Single Audit – Report on City’s Use of Federal and State Grants for Fiscal Year 2019


February 9, 2021
Annual, Financial Rebecca Rhynhart Grant Compliance Grants Single Audit

The Office of the City Controller released its report on compliance for federal grant programs and review of internal controls over compliance for fiscal year 2019 (FY19). The report, which must be completed annually, was transmitted to the Kenney Administration and for submission to the Federal Audit Clearinghouse, as required.  The report details four instances of non-compliance for the City’s major federal programs, including one significant deficiency.

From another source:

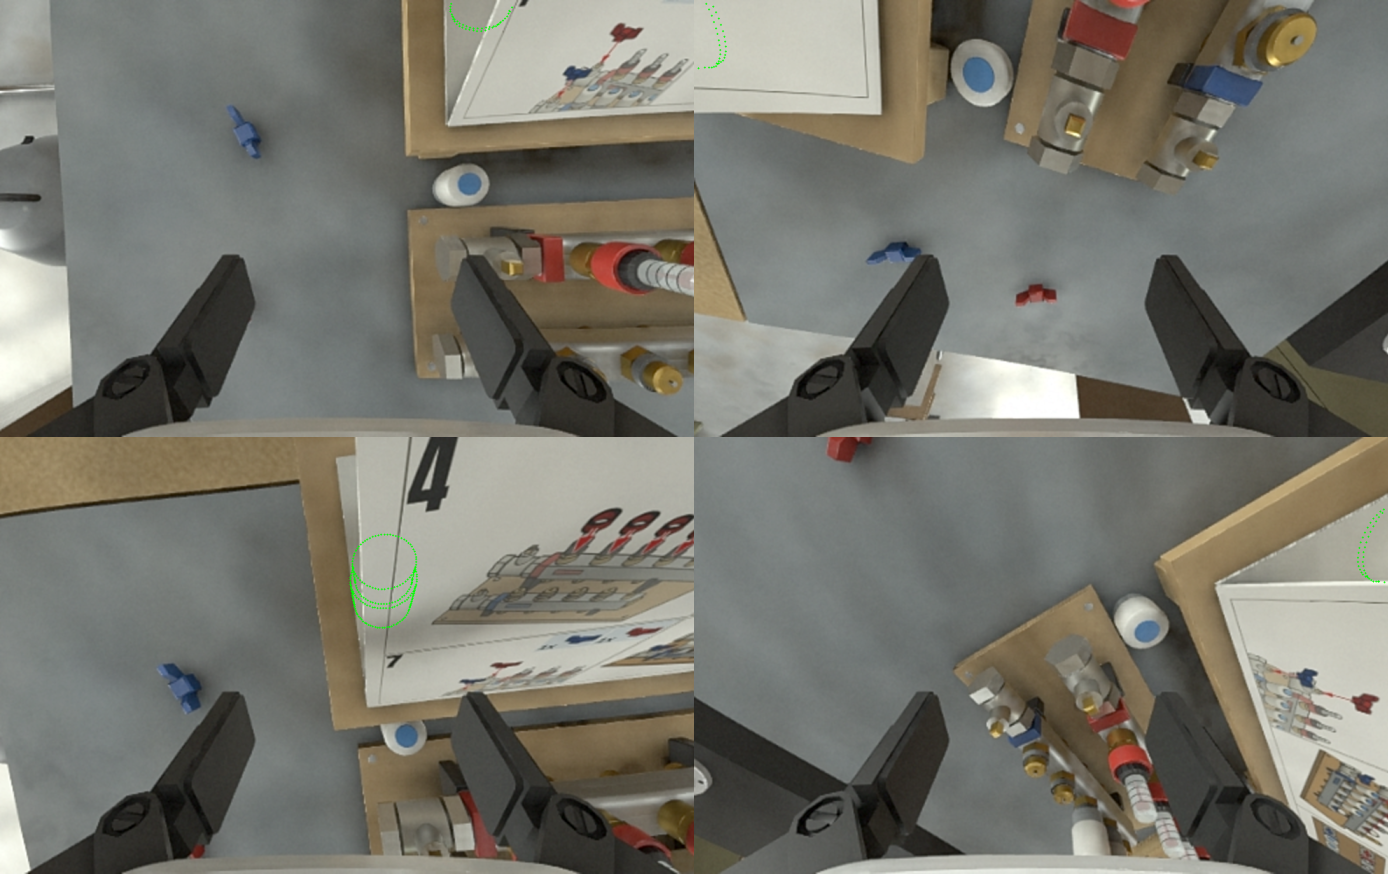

“The review of compliance with federal grant programs serves as an important check on internal control over grant administration and management,” said City Controller Rebecca Rhynhart. “With the ongoing COVID-19 pandemic, the City will be relying on significant grants and it’s crucial that these funds are being properly managed. The City should take steps now to improve grant compliance to help protect future grant dollars the City may receive.”

Inappropriate grant administration can result in a failure to meet grant requirements, which can lead to some or all of the grant resources needing to be returned to the grantor, according to the Government Finance Officers Association (GFOA).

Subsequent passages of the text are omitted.